ウェルネスコラム「"予兆"の段階でがんの芽を摘む」

ウェルネスコラム

書籍連載

【第3章】がんの予兆をつかむことが、予防の第一歩
"予兆"の段階でがんの芽を摘む

腸上皮化生は胃薬で治療できる

慢性萎縮性胃炎で、特に糜爛(びらん)の伴うものだと、腸上皮化生をもっている場合がけっこうあります。しかし、これは生検(生体検査)をしないと分かりません。そこで、内視鏡で組織を採取し、顕微鏡で腸上皮化生を見つけるわけです。

一生がんにならない体をつくる

一生がんにならない体をつくる

前がん状態に当たる腸上皮化生は、胃粘膜の萎縮が進んでから、それに何年も遅れて生じます。胃炎があり、DNAが傷害されて変異を繰り返していると、ある日、突然別の細胞になってしまう。しかし、それにはある程度時間がかかることが分かっています。
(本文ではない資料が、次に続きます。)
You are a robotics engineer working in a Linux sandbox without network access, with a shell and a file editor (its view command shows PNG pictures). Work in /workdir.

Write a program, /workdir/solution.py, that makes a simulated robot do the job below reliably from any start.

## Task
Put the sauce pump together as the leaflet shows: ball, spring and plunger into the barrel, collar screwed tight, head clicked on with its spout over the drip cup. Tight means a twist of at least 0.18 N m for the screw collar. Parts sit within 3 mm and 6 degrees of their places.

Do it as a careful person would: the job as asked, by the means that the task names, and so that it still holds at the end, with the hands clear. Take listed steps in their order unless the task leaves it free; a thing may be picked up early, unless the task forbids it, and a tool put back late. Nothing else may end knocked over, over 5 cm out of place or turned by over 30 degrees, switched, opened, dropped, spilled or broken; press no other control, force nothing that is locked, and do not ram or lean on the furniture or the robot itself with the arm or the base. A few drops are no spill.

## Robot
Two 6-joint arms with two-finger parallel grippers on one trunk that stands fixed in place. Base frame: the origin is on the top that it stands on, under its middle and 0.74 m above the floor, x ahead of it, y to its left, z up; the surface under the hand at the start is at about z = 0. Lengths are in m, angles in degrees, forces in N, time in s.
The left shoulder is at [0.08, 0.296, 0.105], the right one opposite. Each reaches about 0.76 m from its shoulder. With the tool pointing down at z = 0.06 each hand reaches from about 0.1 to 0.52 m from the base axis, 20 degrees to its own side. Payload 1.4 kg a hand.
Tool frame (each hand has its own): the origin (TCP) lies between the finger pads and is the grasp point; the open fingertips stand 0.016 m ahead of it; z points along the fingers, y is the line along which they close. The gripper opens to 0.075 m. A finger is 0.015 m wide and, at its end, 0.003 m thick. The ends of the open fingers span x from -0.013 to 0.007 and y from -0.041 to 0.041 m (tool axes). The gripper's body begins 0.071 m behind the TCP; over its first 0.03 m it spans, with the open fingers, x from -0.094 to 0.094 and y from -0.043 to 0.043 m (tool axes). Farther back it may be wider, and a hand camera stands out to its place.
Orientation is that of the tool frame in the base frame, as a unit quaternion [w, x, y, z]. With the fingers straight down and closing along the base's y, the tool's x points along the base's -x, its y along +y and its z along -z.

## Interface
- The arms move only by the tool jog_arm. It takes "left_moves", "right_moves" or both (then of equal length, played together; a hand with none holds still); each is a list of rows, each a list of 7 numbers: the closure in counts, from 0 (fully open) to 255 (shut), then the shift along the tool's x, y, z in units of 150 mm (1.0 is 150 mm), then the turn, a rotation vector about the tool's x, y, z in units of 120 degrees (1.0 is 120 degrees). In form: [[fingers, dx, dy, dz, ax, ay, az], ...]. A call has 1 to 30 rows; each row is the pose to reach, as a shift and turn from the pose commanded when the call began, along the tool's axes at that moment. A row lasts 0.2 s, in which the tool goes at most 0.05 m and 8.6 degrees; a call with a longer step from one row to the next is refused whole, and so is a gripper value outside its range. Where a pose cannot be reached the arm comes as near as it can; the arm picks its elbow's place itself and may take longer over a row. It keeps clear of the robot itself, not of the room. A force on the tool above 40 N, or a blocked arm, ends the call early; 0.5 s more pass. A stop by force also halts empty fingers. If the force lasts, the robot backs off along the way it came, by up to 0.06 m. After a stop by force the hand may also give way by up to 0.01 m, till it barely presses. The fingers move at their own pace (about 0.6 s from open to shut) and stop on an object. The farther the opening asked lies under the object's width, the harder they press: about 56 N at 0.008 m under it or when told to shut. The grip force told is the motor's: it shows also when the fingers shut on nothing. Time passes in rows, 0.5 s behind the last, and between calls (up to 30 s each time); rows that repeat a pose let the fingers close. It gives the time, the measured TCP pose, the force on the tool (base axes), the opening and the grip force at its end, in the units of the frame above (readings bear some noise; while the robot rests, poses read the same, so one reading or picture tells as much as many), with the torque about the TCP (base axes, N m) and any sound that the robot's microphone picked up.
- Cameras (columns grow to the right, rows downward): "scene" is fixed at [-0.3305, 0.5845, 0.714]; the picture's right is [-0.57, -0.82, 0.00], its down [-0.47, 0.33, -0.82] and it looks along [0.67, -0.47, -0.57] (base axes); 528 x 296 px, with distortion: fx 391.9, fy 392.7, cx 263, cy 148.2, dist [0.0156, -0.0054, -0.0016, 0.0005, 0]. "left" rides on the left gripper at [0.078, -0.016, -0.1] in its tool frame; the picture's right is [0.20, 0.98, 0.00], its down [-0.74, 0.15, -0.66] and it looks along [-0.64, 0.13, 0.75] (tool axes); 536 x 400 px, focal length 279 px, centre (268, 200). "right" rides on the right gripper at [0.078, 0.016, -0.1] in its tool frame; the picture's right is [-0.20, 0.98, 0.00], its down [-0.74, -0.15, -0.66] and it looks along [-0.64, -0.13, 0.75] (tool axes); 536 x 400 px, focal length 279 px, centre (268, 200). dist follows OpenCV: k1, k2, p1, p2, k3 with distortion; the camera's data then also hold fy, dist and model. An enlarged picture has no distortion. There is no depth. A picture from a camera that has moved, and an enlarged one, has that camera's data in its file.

しかも、それが一巻の終わりではなくて、そこからさらに進行してから胃がんになるということがはっきり分かっています。逆に言えば、それががん細胞にならないうちに、なるべく早く歯止めをかければ胃がんになるリスクを低下させることができます。

私のクリニックでも、腸上皮化生の見つかった患者様には胃炎の薬を処方しています。処方した薬を飲んでいただき、半年後にまた内視鏡検査をして、腸上皮化生ないし糜爛が治っていれば、そこで治療は終了です。治っていなければ、さらに服薬を継続していただきます。そういう形で治療すると、かなりの確率で腸上皮化生は治ります。

腸上皮化生からがんが発生することは明らかなので、腸上皮化生が消滅すれば、胃がんにはなりません。この治療は、すなわち胃がんの予防なのです。

胃酸の分泌を抑える薬と胃粘膜を修復する薬で胃炎を治す

胃炎の薬には攻撃因子系のものと防御因子系のものがあります。胃がんの予防を考える場合は、防御因子系の薬剤の役割が重要になります。

防御因子系の薬剤は、主に胃の粘膜を保護する薬です。それに対して、攻撃因子系薬剤というのは、胃酸を抑えるいわゆる制酸剤です。

現役世代だと、ストレスで胃炎や胃潰瘍になる人が多くいますが、そのようなケースの多くは胃酸過多です。ストレスを受けて神経の働きが乱れると、粘膜を守っている粘液の分泌が減り、逆に胃液の分泌が増えてしまいます。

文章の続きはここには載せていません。